Anna Helm has found a form that’s both a memorial and a rescue. The ring of a leafy wreath is placed on doors and graves for passing seasons. The ring of a life preserver saves drowning swimmers. In her first New York solo show, "The Fish DiMension," at Real Pain through July 3, two become one as wreaths-cum-preservers are both décor and a device—a totem for a small independent art scene emerging from a pandemic.
In general, Helm’s artistic sensibility feels decidedly Los Angeles. A citrus wreath that greets you at the exhibition displays a circular chart of an orange ripening from a green sphere and easing into sky blue mold, turning what should be a linear progression of rot into something that more resembles the waning and waxing of a moon cycle. Seeing linear decay as fruit regeneration reminds us that healing from a collective trauma can take a feminine moon magic. As the pandemic memes attest, nature is healing.
The centerpieces of her show are three large Joshua tree sculptures painted to look like cheerleaders. Two plain white cotton T-shirts, a style popularized by Hollywood weather and, more specifically, Marlon Brando are affixed to sandy surfaces with cursive phonetic words Dremeled into them like a line of loose thread. Sounding out one, “Unhushuwule,” transforms the word “unusual” into a hushed breeze that could rustle leaves. It resembles “Joshua,” a name given to the desert tree by Mormons in the mid-19th century who thought the unique shape reminded them of a Biblical story in which Joshua reaches his hands up to the sky in prayer. Helm’s Joshua trees spell out their team spirit with arms up and pom-poms raised.
When talking to Helm about her LA roots she says her family’s been there for generations. It’s evident in her references, allusions and materials. The artist, however, finds reference points not La La Land art giants like Mike Kelley, but in the cult feminist sculptor Ree Morton, whose first retrospective in 40 years was installed at ICA LA weeks before coronavirus shut the museum down for its 2020 season. Throughout the pandemic, a piece by Morton has also been up at the Whitney Museum in New York as part of the exhibition “Making Knowing” that will now extend into 2022. Entitled Signs of Love, it features words, stiff fabric ribbons and, among other forms, segments of a 30-foot-long ladder that was used in Maid of the Mist, a 1976 performance where it leaned uphill into water near Niagara Falls as if offering escape. It also incorporated two life preservers decorated with flowers, one tied on the shore, and another tied to Morton’s waist. She cut the rope connecting the ring floating in the water and released it into the current—a reference to the legend of the Maid of the Mist, where a maiden was sent over the Falls as a bride to the river. Morton referred to that work as both a “symbolic rescue” and a “memorial event.”
Shortly before Morton’s untimely death in a car accident, writer Lucy Lippard described her as having a “confrontational innocence,” a phrase that applies to Helm’s practice as well. Helm’s painted aluminum leaves make a simple wall sculpture that legitimizes decoration—a sort of vernacular, often female-made visual system—by its location in a white box art space. But where Morton uses language, meanings of words and oblique phrases as subjects, Helm operates on sound. In "The Fish DiMension," ribbons that display “ANNANNANNA” over again turn the artist's name into nonverbal noise. The wreath itself feels like an open “oh” sound, as if evoking the elemental pleasure that Sigmond Freud describes in the Beyond the Pleasure Principle passage about the “Fort!-Da!” game played by his grandson Ernst. From a highchair, the child would throw a toy across the room and interject the vowel sound “o-o-o-o-h” as a moment of satisfaction in causing a thing to be “gone.”

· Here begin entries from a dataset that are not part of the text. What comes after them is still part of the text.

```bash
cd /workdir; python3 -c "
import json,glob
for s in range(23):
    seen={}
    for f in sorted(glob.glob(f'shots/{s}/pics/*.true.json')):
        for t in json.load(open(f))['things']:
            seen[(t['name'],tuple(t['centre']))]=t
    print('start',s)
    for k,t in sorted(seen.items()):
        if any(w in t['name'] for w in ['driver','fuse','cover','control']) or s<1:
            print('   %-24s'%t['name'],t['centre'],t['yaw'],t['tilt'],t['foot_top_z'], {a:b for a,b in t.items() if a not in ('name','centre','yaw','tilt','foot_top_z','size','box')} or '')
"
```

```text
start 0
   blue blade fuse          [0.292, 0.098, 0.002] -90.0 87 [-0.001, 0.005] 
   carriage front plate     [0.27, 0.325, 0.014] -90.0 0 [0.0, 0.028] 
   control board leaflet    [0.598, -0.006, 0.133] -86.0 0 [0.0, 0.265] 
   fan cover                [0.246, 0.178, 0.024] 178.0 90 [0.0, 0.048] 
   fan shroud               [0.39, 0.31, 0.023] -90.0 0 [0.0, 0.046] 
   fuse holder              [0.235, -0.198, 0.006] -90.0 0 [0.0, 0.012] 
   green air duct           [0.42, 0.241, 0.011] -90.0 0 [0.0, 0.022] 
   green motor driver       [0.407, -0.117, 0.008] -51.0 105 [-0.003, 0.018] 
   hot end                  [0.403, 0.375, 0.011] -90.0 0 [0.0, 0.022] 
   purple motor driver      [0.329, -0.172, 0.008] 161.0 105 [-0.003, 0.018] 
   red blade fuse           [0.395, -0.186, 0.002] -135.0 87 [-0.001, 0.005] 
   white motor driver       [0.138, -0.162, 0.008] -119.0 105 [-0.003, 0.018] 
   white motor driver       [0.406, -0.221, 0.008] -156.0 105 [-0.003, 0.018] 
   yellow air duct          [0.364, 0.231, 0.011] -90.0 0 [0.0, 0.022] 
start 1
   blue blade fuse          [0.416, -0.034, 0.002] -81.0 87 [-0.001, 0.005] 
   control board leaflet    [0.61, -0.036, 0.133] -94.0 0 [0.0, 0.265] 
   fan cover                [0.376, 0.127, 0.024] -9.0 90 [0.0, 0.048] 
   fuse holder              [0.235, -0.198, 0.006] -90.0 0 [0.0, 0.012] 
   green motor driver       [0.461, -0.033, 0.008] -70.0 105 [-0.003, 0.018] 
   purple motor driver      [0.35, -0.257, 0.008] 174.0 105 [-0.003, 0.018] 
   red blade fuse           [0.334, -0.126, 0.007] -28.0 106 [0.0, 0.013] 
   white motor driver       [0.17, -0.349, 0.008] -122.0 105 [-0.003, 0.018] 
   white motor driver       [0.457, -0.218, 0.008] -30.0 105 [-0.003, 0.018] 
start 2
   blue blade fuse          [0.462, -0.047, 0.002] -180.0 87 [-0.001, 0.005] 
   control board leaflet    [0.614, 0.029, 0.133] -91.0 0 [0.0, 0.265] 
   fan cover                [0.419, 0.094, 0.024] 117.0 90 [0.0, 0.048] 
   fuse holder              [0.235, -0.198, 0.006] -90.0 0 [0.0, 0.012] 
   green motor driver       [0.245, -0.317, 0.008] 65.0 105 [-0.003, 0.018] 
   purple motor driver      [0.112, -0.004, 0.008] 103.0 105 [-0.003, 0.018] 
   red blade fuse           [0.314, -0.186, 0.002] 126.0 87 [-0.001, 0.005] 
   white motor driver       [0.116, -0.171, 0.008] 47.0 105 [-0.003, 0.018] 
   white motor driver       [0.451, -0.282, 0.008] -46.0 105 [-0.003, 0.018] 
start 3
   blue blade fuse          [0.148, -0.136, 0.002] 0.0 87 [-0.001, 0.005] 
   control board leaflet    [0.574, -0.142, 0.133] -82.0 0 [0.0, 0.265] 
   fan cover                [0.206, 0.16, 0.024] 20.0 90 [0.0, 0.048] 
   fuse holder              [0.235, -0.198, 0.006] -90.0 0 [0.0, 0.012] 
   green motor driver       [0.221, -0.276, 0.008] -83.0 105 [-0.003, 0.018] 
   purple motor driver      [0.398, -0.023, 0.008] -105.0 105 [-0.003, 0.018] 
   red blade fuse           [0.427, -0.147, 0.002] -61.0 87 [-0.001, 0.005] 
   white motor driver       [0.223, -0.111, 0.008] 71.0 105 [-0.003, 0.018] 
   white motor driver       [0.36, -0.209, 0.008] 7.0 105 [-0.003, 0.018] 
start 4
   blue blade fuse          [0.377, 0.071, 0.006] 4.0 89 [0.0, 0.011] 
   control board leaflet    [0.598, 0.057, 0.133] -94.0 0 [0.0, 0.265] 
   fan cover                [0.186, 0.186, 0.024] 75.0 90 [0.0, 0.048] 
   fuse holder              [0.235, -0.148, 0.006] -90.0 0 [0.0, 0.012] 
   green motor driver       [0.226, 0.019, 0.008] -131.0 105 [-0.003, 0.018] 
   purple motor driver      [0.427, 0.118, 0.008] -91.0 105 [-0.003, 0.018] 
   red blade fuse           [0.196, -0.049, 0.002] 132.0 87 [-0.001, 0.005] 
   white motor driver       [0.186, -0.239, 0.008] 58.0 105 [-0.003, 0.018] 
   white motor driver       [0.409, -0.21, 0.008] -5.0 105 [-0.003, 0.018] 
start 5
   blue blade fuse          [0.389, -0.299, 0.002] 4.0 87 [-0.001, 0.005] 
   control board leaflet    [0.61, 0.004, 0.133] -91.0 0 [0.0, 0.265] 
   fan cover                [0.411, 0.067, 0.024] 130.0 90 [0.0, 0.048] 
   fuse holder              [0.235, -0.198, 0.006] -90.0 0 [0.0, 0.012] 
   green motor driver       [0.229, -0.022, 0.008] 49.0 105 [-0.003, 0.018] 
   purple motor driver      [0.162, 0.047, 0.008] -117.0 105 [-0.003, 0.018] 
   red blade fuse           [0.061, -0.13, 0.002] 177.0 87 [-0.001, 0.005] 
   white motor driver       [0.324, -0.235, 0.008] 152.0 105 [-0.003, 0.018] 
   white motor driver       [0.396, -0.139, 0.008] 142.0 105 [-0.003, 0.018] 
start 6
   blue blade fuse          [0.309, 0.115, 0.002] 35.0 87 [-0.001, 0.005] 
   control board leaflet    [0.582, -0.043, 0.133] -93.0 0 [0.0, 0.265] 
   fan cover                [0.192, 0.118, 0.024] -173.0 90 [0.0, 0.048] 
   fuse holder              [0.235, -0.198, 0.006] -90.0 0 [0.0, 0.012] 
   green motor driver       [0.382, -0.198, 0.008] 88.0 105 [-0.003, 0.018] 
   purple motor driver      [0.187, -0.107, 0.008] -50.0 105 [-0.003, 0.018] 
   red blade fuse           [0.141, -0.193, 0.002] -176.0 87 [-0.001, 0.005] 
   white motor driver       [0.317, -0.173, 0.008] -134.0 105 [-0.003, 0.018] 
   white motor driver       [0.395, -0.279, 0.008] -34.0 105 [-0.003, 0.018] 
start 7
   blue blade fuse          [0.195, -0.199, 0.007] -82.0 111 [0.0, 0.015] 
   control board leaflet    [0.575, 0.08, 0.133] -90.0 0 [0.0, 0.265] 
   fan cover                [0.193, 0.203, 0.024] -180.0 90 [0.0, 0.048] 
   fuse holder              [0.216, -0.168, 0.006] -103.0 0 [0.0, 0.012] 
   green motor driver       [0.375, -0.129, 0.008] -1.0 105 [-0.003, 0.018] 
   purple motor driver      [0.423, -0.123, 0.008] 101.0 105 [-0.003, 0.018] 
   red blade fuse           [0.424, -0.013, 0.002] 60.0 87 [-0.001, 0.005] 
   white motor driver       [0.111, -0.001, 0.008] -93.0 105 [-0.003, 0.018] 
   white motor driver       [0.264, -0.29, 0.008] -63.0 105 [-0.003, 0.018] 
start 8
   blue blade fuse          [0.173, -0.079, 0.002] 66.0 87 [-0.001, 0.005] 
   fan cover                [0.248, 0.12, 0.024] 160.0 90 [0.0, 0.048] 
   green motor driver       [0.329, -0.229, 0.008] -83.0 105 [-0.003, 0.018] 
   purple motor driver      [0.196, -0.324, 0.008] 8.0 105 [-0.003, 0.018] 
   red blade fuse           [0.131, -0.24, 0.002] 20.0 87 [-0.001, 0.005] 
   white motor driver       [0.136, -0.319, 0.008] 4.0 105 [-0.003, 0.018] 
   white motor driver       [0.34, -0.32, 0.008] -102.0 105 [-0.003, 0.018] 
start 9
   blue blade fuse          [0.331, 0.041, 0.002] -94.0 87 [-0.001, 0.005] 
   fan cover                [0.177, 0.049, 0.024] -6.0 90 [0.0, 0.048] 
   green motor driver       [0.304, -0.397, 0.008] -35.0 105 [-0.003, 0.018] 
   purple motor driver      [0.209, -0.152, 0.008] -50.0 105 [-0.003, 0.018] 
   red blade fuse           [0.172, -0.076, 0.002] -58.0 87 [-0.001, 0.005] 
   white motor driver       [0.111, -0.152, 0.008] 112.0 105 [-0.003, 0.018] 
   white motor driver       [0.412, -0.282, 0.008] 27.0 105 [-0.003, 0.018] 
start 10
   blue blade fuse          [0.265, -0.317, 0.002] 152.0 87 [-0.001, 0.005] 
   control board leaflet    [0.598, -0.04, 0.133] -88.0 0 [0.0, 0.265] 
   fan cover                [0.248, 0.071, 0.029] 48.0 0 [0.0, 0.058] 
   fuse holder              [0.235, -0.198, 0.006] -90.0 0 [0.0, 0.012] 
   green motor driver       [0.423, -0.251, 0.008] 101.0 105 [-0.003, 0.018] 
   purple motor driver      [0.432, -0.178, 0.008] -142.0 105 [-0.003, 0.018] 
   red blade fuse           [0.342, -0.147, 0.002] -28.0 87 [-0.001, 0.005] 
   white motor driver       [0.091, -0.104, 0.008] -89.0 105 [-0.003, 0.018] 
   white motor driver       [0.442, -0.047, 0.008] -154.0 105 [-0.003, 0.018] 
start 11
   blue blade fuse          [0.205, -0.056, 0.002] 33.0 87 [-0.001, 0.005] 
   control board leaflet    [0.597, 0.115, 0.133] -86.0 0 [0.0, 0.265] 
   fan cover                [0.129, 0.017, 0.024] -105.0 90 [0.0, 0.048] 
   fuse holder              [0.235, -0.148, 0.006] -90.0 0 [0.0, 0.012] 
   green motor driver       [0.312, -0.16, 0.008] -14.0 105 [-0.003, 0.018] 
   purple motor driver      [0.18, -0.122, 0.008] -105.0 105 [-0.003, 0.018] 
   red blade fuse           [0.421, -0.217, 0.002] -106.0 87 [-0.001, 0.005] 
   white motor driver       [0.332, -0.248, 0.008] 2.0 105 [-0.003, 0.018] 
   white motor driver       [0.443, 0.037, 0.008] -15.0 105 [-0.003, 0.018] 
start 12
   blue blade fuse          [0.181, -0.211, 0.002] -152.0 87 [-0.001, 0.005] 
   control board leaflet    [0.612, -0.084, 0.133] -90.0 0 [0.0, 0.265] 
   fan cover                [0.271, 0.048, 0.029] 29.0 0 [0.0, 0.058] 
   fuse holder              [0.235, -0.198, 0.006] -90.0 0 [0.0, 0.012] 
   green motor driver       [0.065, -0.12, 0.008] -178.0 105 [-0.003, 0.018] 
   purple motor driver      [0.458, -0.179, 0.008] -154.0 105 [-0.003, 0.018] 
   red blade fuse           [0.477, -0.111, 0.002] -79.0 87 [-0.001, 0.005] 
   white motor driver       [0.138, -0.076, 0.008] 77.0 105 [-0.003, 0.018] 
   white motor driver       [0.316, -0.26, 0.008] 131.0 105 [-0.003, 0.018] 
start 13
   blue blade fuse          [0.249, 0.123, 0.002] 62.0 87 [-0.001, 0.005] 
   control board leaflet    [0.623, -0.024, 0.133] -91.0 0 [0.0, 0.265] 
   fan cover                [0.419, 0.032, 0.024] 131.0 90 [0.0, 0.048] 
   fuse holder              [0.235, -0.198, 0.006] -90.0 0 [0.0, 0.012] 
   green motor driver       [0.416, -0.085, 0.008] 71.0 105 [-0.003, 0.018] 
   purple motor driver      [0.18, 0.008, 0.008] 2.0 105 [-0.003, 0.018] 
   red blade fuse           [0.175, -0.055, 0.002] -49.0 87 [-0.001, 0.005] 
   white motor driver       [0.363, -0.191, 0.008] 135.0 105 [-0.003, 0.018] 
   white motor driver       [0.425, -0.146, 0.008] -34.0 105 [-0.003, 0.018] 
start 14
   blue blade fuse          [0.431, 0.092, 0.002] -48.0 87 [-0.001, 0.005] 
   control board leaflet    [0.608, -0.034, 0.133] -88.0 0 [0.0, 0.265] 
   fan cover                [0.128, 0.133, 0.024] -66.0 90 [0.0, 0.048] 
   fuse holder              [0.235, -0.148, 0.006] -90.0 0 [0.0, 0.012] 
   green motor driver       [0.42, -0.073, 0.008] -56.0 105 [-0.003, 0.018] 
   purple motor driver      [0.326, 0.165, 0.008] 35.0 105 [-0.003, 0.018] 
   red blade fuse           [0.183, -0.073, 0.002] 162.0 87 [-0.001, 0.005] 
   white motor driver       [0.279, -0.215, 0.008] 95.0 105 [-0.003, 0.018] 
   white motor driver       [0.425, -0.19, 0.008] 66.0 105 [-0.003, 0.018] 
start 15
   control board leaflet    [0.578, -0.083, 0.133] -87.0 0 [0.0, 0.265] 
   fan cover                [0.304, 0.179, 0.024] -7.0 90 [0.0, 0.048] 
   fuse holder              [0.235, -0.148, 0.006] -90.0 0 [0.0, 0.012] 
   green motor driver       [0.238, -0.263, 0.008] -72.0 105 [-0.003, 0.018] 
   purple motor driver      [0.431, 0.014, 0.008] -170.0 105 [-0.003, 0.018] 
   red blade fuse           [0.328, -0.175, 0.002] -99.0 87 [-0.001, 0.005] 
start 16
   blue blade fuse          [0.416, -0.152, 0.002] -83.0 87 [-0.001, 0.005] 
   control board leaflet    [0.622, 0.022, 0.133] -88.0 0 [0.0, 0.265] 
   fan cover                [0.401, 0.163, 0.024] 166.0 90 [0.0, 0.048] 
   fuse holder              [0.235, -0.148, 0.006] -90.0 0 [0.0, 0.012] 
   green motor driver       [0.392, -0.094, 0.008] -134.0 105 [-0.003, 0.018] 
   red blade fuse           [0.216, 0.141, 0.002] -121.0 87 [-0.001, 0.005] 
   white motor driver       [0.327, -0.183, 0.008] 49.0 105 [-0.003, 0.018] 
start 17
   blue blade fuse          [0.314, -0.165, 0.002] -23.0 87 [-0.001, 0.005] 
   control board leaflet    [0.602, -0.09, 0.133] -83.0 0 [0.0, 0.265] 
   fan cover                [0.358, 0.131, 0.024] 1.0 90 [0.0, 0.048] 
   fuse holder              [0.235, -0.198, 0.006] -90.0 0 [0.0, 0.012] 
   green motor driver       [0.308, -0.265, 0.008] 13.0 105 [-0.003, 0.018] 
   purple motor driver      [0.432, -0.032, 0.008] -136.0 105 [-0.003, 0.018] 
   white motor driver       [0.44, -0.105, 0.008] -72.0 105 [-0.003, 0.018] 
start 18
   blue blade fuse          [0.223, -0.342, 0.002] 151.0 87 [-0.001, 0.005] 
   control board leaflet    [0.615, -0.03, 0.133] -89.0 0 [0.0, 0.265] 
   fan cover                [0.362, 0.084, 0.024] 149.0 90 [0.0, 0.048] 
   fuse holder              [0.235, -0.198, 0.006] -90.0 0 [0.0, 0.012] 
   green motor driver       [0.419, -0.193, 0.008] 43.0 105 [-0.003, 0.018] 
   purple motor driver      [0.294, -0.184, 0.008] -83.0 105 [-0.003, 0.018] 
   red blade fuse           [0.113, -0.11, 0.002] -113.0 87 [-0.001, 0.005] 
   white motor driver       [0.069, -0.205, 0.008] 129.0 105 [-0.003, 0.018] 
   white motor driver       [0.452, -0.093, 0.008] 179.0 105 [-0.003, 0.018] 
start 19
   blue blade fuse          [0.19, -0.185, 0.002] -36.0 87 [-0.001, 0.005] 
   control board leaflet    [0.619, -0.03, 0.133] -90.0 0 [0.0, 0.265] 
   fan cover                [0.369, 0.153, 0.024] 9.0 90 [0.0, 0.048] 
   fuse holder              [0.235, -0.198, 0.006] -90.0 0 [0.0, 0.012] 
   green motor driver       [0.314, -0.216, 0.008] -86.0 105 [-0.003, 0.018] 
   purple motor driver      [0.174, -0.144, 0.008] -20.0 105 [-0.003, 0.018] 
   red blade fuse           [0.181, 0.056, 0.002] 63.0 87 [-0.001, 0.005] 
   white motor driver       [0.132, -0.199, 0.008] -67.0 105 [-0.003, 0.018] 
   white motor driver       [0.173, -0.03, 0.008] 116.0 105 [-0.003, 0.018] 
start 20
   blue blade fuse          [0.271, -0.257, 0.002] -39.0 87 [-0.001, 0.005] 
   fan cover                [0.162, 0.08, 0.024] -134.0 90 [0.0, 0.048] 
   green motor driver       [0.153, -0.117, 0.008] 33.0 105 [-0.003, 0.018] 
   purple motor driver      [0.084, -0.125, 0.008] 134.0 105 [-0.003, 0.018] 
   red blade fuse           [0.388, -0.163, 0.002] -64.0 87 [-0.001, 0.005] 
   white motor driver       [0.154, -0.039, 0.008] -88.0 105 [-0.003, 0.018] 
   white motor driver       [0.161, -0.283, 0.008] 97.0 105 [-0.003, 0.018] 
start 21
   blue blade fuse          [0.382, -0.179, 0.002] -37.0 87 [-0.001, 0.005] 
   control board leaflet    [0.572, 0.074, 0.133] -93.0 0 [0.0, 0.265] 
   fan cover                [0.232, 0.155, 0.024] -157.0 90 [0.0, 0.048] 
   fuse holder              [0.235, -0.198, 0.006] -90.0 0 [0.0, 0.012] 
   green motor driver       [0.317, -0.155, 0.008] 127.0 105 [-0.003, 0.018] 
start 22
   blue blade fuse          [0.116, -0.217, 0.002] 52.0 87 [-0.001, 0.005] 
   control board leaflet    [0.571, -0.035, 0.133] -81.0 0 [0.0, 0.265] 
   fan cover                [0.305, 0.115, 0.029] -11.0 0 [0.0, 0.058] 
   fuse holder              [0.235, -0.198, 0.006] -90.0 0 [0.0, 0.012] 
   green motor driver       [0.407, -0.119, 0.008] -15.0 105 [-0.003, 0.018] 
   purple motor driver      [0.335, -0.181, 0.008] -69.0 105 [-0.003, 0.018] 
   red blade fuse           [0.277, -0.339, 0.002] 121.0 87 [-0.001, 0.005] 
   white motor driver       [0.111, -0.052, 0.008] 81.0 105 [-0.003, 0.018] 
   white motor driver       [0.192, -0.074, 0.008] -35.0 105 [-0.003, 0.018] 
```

Physical sound is also at the heart of Helm’s three DiMatteo Tomato Tryptic works, presented in a grid of nine wreaths. These compositions look like signage for a New Age Italian seafood restaurant or maybe an olive oil company called “The Fish DiMension.” Though seemingly light, even this reading soaks a bit of nostalgia into the notion of the family business. Anna and Mimi, staccato syllables, a daughter and her mother. Helm writes “DiMatteo” here on a wreath as if to speak her mother’s surname, commonly referred to as a “maiden” name, one spared to go over the falls. Isn’t speech, too, a form of preservation?
You say tomato and I say tomato. You say DiMatteo and I say DiMatteo. As clocks and calendars, the rings of wreaths and life preservers in Helm’s show lightly release all that’s “gone” from last year and allow the viewer a cleansed breath before formulating their next sound.